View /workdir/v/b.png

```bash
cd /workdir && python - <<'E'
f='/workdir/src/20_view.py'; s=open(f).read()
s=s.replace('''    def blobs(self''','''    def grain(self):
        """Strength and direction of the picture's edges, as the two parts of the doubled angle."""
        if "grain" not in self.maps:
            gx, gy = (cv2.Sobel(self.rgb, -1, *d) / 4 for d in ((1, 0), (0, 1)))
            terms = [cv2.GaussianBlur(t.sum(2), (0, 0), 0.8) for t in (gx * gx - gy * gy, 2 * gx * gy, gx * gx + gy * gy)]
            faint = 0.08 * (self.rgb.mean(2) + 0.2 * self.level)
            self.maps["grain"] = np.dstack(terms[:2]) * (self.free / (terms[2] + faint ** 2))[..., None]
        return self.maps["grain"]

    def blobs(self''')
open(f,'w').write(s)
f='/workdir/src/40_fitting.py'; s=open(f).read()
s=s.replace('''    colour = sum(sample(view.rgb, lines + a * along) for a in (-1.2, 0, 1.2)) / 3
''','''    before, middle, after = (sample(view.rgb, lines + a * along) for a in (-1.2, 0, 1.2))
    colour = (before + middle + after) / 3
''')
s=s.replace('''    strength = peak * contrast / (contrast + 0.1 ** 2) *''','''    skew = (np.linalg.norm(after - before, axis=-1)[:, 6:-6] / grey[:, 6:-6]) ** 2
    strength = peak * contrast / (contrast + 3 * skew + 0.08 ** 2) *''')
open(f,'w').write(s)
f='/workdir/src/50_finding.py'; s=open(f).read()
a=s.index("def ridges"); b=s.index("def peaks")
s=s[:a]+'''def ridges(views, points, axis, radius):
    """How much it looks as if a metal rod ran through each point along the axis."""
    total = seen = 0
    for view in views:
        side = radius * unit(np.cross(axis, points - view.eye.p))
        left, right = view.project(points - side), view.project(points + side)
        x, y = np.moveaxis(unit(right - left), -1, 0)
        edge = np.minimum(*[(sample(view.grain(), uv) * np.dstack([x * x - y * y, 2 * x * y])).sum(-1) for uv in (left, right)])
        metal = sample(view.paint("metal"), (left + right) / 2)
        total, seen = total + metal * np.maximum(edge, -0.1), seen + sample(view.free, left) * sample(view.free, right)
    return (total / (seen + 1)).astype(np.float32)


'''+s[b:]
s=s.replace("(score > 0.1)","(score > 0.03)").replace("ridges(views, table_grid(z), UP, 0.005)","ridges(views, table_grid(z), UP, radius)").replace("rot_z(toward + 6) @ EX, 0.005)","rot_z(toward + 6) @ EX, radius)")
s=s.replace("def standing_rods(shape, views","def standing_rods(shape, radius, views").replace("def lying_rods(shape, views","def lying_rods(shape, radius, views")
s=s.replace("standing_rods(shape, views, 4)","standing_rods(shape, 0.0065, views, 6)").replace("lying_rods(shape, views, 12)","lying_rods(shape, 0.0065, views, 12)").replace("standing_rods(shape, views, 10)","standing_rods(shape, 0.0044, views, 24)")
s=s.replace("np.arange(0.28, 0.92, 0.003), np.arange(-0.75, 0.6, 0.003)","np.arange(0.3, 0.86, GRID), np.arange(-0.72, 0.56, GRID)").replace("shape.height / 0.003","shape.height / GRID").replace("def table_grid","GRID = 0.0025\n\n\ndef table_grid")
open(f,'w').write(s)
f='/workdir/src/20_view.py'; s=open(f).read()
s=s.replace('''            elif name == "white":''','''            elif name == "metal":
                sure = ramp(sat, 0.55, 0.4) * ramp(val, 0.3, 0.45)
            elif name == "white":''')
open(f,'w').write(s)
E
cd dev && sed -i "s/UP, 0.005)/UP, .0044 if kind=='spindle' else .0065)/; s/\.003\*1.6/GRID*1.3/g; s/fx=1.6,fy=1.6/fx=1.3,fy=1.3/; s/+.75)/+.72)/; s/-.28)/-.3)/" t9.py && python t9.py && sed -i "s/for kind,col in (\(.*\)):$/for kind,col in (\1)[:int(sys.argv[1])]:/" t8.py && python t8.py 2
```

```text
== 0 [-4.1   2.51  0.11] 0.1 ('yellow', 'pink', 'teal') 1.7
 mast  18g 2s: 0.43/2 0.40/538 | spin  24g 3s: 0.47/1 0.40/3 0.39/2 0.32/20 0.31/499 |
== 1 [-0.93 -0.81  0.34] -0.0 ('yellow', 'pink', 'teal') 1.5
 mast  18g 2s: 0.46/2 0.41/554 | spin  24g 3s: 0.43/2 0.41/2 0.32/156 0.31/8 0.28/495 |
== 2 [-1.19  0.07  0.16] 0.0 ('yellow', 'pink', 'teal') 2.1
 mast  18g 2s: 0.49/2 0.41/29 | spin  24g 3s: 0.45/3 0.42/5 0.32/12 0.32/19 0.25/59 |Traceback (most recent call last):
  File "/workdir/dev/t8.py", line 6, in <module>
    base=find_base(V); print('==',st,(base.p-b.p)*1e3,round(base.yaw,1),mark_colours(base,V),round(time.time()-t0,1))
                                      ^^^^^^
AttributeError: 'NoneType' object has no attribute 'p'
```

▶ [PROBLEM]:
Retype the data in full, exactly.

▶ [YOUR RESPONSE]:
View /workdir/v/b.png

```bash
cd /workdir && python - <<'E'
f='/workdir/src/20_view.py'; s=open(f).read()
s=s.replace('''    def blobs(self''','''    def grain(self):
        """Strength and direction of the picture's edges, as the two parts of the doubled angle."""
        if "grain" not in self.maps:
            gx, gy = (cv2.Sobel(self.rgb, -1, *d) / 4 for d in ((1, 0), (0, 1)))
            terms = [cv2.GaussianBlur(t.sum(2), (0, 0), 0.8) for t in (gx * gx - gy * gy, 2 * gx * gy, gx * gx + gy * gy)]
            faint = 0.08 * (self.rgb.mean(2) + 0.2 * self.level)
            self.maps["grain"] = np.dstack(terms[:2]) * (self.free / (terms[2] + faint ** 2))[..., None]
        return self.maps["grain"]

    def blobs(self''')
open(f,'w').write(s)
f='/workdir/src/40_fitting.py'; s=open(f).read()
s=s.replace('''    colour = sum(sample(view.rgb, lines + a * along) for a in (-1.2, 0, 1.2)) / 3
''','''    before, middle, after = (sample(view.rgb, lines + a * along) for a in (-1.2, 0, 1.2))
    colour = (before + middle + after) / 3
''')
s=s.replace('''    strength = peak * contrast / (contrast + 0.1 ** 2) *''','''    skew = (np.linalg.norm(after - before, axis=-1)[:, 6:-6] / grey[:, 6:-6]) ** 2
    strength = peak * contrast / (contrast + 3 * skew + 0.08 ** 2) *''')
open(f,'w').write(s)
f='/workdir/src/50_finding.py'; s=open(f).read()
a=s.index("def ridges"); b=s.index("def peaks")
s=s[:a]+'''def ridges(views, points, axis, radius):
    """How much it looks as if a metal rod ran through each point along the axis."""
    total = seen = 0
    for view in views:
        side = radius * unit(np.cross(axis, points - view.eye.p))
        left, right = view.project(points - side), view.project(points + side)
        x, y = np.moveaxis(unit(right - left), -1, 0)
        edge = np.minimum(*[(sample(view.grain(), uv) * np.dstack([x * x - y * y, 2 * x * y])).sum(-1) for uv in (left, right)])
        metal = sample(view.paint("metal"), (left + right) / 2)
        total, seen = total + metal * np.maximum(edge, -0.1), seen + sample(view.free, left) * sample(view.free, right)
    return (total / (seen + 1)).astype(np.float32)


'''+s[b:]
s=s.replace("(score > 0.1)","(score > 0.03)").replace("ridges(views, table_grid(z), UP, 0.005)","ridges(views, table_grid(z), UP, radius)").replace("rot_z(toward + 6) @ EX, 0.005)","rot_z(toward + 6) @ EX, radius)")
s=s.replace("def standing_rods(shape, views","def standing_rods(shape, radius, views").replace("def lying_rods(shape, views","def lying_rods(shape, radius, views")
s=s.replace("standing_rods(shape, views, 4)","standing_rods(shape, 0.0065, views, 6)").replace("lying_rods(shape, views, 12)","lying_rods(shape, 0.0065, views, 12)").replace("standing_rods(shape, views, 10)","standing_rods(shape, 0.0044, views, 24)")
s=s.replace("np.arange(0.28, 0.92, 0.003), np.arange(-0.75, 0.6, 0.003)","np.arange(0.3, 0.86, GRID), np.arange(-0.72, 0.56, GRID)").replace("shape.height / 0.003","shape.height / GRID").replace("def table_grid","GRID = 0.0025\n\n\ndef table_grid")
open(f,'w').write(s)
f='/workdir/src/20_view.py'; s=open(f).read()
s=s.replace('''            elif name == "white":''','''            elif name == "metal":
                sure = ramp(sat, 0.55, 0.4) * ramp(val, 0.3, 0.45)
            elif name == "white":''')
open(f,'w').write(s)
E
cd dev && sed -i "s/UP, 0.005)/UP, .0044 if kind=='spindle' else .0065)/; s/\.003\*1.6/GRID*1.3/g; s/fx=1.6,fy=1.6/fx=1.3,fy=1.3/; s/+.75)/+.72)/; s/-.28)/-.3)/" t9.py && python t9.py && sed -i "s/for kind,col in (\(.*\)):$/for kind,col in (\1)[:int(sys.argv[1])]:/" t8.py && python t8.py 2
```

```text
== 0 [-4.1   2.51  0.11] 0.1 ('yellow', 'pink', 'teal') 1.7
 mast  18g 2s: 0.43/2 0.40/538 | spin  24g 3s: 0.47/1 0.40/3 0.39/2 0.32/20 0.31/499 |
== 1 [-0.93 -0.81  0.34] -0.0 ('yellow', 'pink', 'teal') 1.5
 mast  18g 2s: 0.46/2 0.41/554 | spin  24g 3s: 0.43/2 0.41/2 0.32/156 0.31/8 0.28/495 |
== 2 [-1.19  0.07  0.16] 0.0 ('yellow', 'pink', 'teal') 2.1
 mast  18g 2s: 0.49/2 0.41/29 | spin  24g 3s: 0.45/3 0.42/5 0.32/12 0.32/19 0.25/59 |Traceback (most recent call last):
  File "/workdir/dev/t8.py", line 6, in <module>
    base=find_base(V); print('==',st,(base.p-b.p)*1e3,round(base.yaw,1),mark_colours(base,V),round(time.time()-t0,1))
                                      ^^^^^^
AttributeError: 'NoneType' object has no attribute 'p'
```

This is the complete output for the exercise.